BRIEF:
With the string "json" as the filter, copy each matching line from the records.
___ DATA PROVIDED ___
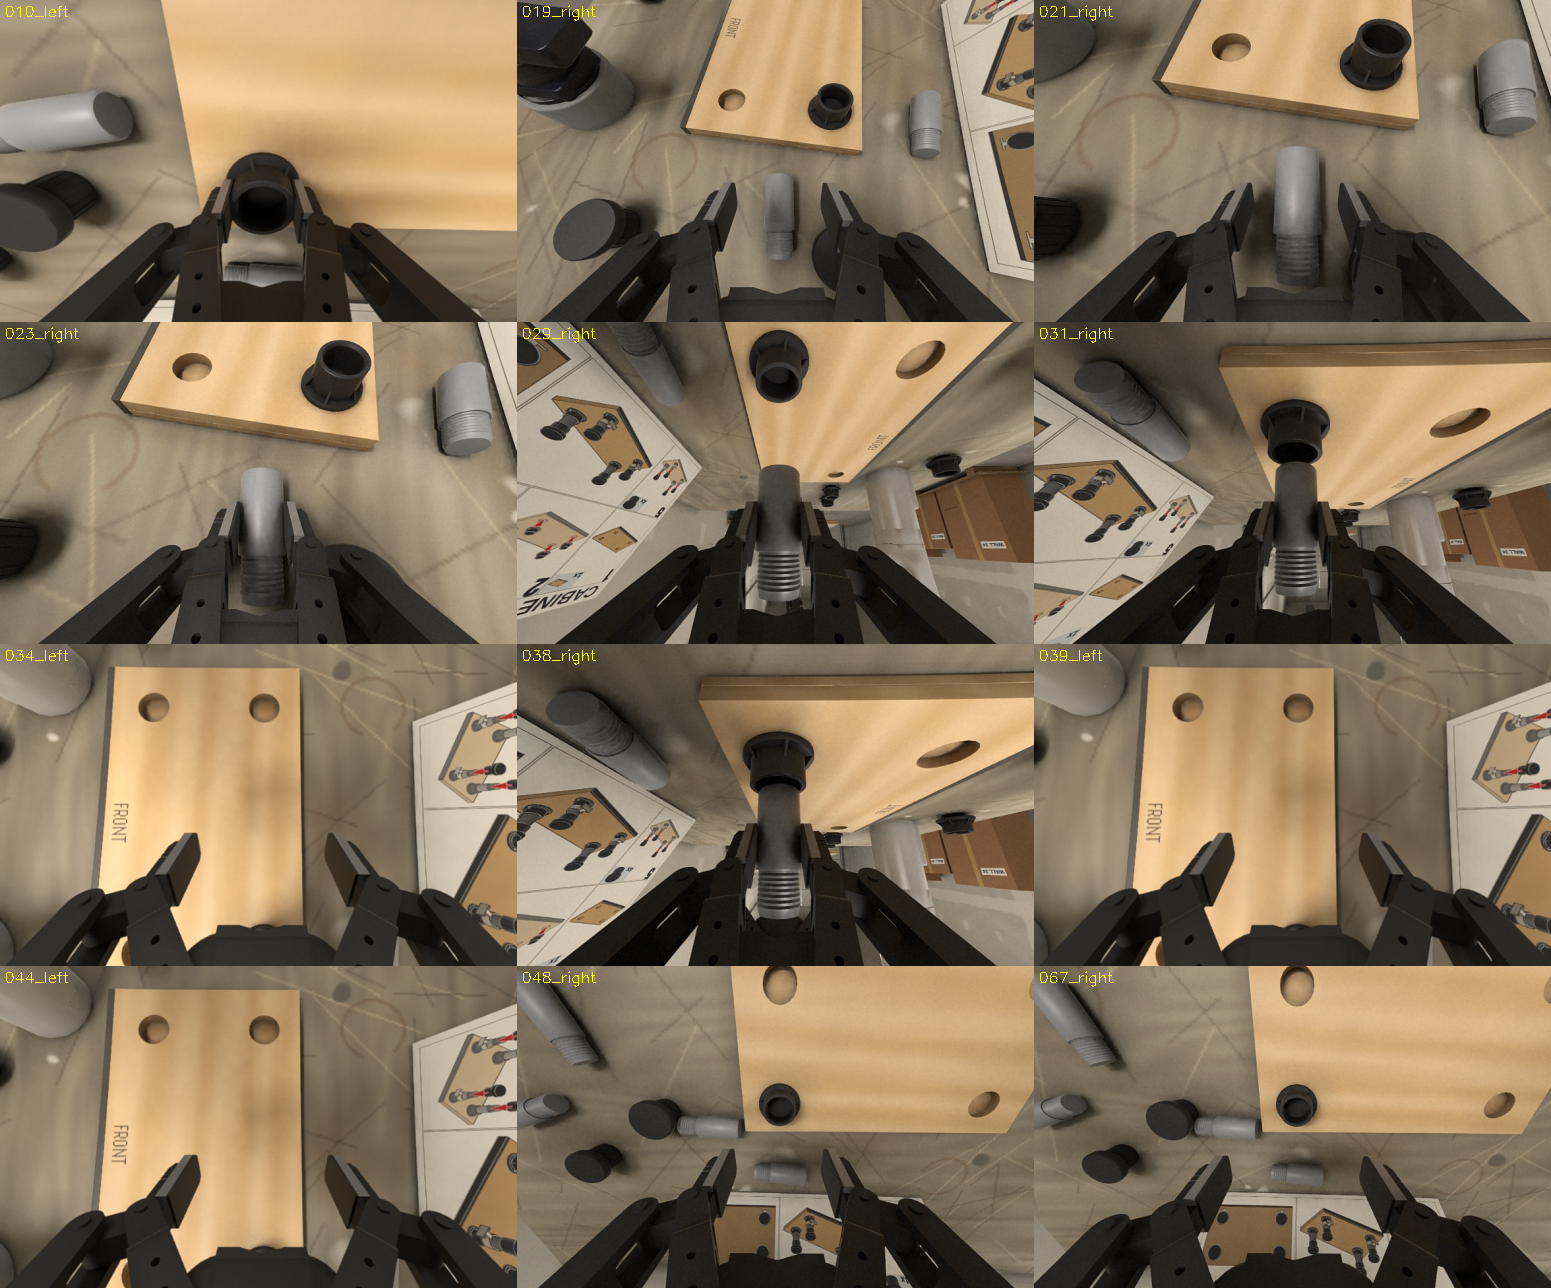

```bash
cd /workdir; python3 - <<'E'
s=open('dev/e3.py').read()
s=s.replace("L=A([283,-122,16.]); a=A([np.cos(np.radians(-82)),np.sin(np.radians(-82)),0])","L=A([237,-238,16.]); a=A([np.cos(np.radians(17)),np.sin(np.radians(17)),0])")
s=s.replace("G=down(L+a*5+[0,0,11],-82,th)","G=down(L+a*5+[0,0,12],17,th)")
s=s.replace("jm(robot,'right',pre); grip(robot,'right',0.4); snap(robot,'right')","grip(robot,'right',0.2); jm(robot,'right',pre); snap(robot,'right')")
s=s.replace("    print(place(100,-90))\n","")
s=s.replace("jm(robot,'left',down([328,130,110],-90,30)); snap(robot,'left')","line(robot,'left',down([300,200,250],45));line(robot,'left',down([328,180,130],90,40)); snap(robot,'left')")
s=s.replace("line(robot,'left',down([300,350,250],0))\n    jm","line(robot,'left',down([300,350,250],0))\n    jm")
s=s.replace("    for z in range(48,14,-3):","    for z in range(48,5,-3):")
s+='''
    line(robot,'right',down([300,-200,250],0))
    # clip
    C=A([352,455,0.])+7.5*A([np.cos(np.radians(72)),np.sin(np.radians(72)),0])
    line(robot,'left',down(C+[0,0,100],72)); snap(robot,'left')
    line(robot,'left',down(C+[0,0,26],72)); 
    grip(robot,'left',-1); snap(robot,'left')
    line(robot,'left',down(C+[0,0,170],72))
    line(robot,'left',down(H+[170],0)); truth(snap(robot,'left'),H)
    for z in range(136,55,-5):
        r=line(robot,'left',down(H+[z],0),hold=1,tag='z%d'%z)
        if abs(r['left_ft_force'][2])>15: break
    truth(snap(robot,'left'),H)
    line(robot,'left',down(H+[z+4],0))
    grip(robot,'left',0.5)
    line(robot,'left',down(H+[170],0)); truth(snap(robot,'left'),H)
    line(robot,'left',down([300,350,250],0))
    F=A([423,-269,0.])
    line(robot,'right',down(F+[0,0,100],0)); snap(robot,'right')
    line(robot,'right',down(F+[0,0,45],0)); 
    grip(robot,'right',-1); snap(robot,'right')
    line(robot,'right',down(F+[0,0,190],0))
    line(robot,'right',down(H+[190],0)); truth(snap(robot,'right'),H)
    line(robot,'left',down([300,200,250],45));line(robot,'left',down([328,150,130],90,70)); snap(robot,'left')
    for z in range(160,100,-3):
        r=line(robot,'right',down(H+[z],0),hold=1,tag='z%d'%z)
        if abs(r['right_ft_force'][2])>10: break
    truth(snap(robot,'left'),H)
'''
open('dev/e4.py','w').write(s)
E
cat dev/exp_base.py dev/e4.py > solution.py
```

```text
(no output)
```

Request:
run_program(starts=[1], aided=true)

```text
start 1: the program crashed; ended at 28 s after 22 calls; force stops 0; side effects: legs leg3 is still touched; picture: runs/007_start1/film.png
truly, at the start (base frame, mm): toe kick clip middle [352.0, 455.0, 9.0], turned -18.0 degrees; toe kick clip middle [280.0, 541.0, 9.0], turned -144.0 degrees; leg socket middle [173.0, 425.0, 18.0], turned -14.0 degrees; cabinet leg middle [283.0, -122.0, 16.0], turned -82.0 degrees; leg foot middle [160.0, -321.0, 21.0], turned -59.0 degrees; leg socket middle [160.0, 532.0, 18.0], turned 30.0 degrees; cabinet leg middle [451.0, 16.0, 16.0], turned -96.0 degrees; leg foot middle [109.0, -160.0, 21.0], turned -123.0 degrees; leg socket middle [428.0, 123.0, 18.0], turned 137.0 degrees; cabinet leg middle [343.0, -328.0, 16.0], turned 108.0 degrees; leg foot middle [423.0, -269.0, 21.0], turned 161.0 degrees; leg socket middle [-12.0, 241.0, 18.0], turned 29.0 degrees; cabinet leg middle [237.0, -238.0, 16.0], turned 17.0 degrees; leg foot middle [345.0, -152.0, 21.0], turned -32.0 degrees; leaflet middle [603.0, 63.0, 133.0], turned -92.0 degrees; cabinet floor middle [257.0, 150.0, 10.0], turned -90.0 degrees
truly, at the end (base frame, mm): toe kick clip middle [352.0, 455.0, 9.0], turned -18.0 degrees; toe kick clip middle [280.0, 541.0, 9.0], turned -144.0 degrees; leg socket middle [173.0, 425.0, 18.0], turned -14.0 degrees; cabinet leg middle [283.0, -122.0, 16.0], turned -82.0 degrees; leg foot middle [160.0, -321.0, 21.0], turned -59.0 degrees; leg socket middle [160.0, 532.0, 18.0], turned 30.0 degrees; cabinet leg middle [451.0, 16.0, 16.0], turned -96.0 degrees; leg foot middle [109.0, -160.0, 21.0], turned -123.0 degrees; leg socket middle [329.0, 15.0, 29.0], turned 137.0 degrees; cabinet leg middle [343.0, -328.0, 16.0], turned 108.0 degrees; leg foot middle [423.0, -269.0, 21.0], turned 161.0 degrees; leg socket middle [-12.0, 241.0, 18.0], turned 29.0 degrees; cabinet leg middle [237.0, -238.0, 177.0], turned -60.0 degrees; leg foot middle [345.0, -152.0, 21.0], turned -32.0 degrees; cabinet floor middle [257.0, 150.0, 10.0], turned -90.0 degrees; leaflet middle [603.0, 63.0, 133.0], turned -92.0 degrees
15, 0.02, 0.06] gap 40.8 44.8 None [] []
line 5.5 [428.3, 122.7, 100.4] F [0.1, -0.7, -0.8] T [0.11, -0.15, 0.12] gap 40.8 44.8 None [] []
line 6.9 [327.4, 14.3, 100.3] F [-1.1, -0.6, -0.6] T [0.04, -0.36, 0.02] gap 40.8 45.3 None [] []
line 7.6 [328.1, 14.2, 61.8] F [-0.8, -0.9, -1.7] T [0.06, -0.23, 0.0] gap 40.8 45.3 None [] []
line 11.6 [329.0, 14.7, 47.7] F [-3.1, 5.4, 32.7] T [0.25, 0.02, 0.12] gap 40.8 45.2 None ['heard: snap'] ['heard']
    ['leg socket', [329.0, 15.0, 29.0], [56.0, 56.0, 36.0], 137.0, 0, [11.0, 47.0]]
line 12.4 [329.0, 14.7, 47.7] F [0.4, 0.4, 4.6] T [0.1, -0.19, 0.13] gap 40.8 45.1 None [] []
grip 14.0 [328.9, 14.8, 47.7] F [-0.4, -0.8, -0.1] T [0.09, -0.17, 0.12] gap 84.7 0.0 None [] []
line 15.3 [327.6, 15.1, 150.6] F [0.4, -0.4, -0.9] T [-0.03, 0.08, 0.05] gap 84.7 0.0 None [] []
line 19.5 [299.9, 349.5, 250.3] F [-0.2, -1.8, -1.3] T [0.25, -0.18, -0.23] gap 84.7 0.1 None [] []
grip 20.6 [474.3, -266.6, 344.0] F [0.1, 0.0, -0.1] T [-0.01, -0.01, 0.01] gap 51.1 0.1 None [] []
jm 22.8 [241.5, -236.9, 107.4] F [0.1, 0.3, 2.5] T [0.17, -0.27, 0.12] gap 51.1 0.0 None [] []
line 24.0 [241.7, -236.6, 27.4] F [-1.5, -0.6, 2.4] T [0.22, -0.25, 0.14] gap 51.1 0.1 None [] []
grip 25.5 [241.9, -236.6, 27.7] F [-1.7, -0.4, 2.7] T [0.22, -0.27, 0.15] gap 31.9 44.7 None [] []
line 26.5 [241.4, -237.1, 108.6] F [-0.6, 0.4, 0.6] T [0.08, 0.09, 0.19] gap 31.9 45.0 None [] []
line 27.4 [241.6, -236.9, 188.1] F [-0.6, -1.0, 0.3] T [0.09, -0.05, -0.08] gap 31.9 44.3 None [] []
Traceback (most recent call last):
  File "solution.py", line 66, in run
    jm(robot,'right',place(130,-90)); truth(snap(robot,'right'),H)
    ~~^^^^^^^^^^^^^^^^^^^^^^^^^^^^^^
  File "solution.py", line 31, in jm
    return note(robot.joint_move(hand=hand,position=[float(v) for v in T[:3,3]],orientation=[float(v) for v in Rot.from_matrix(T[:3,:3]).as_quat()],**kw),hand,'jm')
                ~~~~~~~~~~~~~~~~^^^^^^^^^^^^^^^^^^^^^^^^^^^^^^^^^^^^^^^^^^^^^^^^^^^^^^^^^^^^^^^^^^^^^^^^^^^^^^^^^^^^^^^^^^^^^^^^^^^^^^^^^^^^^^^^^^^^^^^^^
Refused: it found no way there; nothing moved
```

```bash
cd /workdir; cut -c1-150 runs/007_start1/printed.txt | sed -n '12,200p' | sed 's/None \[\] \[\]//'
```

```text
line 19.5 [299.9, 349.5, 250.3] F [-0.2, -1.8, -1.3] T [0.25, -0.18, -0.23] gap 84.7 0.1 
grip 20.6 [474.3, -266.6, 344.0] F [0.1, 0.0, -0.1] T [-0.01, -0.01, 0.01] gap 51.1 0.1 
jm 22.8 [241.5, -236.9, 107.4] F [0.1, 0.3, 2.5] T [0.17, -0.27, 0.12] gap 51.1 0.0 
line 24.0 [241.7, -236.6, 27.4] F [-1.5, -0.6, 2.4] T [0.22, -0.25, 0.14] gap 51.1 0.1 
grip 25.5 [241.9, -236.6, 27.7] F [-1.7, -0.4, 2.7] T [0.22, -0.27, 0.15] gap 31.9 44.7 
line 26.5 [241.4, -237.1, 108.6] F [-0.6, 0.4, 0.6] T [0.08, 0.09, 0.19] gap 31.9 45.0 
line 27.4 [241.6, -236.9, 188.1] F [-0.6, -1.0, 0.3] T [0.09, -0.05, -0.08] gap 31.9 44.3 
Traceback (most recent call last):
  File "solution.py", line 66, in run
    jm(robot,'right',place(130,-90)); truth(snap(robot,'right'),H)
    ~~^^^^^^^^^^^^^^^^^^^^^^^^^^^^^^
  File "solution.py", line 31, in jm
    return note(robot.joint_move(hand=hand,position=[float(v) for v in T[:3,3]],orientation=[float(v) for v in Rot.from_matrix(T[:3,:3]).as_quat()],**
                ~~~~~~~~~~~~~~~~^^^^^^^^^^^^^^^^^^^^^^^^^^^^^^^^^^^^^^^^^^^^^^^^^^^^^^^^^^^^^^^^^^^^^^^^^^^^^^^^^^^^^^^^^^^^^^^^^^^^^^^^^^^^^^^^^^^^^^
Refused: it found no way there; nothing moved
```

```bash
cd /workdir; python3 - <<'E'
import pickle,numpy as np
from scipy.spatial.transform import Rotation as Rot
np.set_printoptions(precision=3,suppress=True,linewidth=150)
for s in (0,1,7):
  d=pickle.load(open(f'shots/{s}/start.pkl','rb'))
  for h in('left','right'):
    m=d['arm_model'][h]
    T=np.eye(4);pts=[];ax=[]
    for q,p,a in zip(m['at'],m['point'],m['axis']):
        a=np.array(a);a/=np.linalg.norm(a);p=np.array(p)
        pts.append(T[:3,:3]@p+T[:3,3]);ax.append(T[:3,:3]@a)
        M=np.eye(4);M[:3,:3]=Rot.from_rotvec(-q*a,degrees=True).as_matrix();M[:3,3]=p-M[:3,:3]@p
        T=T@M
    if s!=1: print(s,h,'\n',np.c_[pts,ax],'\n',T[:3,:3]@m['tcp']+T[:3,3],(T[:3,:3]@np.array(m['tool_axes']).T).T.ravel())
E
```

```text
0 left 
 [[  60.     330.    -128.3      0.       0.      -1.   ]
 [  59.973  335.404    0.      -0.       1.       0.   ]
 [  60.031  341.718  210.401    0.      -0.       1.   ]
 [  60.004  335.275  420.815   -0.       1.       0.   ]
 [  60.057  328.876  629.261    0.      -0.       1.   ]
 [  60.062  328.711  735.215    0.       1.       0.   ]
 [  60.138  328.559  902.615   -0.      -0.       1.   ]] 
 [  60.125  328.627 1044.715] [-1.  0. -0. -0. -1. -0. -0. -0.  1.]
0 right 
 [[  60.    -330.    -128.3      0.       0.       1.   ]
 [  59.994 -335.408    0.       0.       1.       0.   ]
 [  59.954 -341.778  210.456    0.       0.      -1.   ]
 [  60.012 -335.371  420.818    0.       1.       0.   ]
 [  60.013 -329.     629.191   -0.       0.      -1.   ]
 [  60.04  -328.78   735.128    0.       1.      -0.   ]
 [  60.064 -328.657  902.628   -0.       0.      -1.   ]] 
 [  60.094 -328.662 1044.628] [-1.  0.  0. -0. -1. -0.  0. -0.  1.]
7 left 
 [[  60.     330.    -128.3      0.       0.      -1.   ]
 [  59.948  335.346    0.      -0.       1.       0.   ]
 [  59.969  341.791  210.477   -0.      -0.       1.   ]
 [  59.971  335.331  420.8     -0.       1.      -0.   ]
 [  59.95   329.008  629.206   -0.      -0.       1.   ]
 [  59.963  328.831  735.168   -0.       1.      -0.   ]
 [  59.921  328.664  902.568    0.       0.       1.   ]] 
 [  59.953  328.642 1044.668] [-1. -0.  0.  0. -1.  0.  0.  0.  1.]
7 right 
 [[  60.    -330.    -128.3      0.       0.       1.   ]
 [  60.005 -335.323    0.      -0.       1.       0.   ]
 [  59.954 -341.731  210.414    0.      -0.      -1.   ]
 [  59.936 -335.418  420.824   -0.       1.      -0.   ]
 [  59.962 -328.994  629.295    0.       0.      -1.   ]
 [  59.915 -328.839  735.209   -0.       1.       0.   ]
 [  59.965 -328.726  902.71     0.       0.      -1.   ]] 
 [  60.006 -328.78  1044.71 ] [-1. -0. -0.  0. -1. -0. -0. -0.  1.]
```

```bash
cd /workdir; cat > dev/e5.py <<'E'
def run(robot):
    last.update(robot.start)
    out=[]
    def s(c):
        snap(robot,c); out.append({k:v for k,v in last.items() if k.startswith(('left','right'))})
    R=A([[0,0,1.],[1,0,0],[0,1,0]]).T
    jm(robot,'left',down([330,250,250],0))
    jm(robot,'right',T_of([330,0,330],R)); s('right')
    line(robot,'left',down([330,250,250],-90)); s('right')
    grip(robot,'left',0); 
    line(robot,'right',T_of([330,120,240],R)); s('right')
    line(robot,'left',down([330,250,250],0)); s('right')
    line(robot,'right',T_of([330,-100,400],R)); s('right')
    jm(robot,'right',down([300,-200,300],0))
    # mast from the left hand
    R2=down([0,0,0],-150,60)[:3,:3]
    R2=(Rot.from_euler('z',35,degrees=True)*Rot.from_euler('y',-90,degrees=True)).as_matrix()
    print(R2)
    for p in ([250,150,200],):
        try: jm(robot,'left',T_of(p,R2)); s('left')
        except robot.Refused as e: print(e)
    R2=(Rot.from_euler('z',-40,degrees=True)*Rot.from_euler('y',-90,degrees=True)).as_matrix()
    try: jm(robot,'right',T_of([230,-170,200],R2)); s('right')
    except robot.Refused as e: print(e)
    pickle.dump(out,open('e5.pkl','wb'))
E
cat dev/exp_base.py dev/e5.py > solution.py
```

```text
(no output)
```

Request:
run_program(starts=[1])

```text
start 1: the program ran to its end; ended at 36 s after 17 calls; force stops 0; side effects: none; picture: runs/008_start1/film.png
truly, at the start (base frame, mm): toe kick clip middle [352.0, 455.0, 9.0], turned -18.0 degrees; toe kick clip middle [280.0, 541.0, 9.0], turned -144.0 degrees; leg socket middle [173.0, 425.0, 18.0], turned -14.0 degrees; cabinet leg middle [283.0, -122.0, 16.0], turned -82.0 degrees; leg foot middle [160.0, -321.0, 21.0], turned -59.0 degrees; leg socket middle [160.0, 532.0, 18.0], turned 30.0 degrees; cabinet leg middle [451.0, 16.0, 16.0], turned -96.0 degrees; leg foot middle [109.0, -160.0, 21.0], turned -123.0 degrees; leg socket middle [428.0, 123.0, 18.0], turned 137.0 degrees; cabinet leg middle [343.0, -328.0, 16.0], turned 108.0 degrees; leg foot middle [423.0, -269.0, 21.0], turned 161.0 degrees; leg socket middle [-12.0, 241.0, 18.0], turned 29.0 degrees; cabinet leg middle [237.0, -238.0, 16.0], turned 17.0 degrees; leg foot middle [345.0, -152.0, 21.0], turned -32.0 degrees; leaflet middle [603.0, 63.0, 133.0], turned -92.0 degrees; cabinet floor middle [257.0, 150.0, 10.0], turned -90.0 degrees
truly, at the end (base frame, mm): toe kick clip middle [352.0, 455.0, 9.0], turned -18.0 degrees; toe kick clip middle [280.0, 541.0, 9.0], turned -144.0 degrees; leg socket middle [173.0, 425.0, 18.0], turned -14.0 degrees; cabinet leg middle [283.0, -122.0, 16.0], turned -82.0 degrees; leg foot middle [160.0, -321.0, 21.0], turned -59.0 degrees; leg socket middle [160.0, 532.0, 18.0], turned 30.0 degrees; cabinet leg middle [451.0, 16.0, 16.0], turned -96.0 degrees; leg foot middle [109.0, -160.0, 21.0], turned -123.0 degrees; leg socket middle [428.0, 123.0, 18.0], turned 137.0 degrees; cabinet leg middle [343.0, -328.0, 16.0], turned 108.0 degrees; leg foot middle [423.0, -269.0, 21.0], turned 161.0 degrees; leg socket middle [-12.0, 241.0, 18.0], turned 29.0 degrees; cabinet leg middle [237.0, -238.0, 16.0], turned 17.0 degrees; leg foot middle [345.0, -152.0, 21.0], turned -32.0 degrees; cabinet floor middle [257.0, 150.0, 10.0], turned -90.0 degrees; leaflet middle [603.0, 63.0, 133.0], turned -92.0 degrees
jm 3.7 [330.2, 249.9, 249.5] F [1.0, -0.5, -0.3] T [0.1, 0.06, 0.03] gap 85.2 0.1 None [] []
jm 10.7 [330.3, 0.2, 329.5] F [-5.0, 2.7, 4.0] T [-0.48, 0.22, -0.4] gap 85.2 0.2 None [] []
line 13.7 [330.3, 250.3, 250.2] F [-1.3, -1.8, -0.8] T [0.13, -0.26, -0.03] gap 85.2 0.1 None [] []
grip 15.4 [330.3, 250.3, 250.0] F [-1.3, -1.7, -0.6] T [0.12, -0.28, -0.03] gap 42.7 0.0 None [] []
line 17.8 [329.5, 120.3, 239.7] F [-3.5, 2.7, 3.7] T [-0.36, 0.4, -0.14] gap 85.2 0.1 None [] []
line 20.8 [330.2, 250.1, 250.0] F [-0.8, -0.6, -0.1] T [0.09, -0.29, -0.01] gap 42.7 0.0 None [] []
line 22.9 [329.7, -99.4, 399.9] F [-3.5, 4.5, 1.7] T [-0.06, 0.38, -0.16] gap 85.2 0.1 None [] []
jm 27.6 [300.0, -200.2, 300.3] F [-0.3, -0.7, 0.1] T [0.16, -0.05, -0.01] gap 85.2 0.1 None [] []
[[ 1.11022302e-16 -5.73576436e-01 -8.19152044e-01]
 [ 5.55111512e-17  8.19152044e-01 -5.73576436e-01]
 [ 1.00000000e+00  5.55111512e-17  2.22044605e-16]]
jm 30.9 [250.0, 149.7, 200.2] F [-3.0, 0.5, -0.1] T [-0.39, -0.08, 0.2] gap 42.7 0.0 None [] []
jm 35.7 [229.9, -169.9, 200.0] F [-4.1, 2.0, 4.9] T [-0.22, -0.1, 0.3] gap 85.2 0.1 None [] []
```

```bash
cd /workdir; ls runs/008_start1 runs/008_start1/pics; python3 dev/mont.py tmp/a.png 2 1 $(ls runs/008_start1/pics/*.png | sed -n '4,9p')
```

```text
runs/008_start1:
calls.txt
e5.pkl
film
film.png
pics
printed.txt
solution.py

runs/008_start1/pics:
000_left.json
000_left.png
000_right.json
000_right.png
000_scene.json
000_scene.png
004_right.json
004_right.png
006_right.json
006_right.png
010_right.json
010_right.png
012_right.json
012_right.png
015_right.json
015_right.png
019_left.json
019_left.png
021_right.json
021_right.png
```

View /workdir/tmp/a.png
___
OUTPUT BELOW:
000_left.json
000_right.json
000_scene.json
004_right.json
006_right.json
010_right.json
012_right.json
015_right.json
019_left.json
021_right.json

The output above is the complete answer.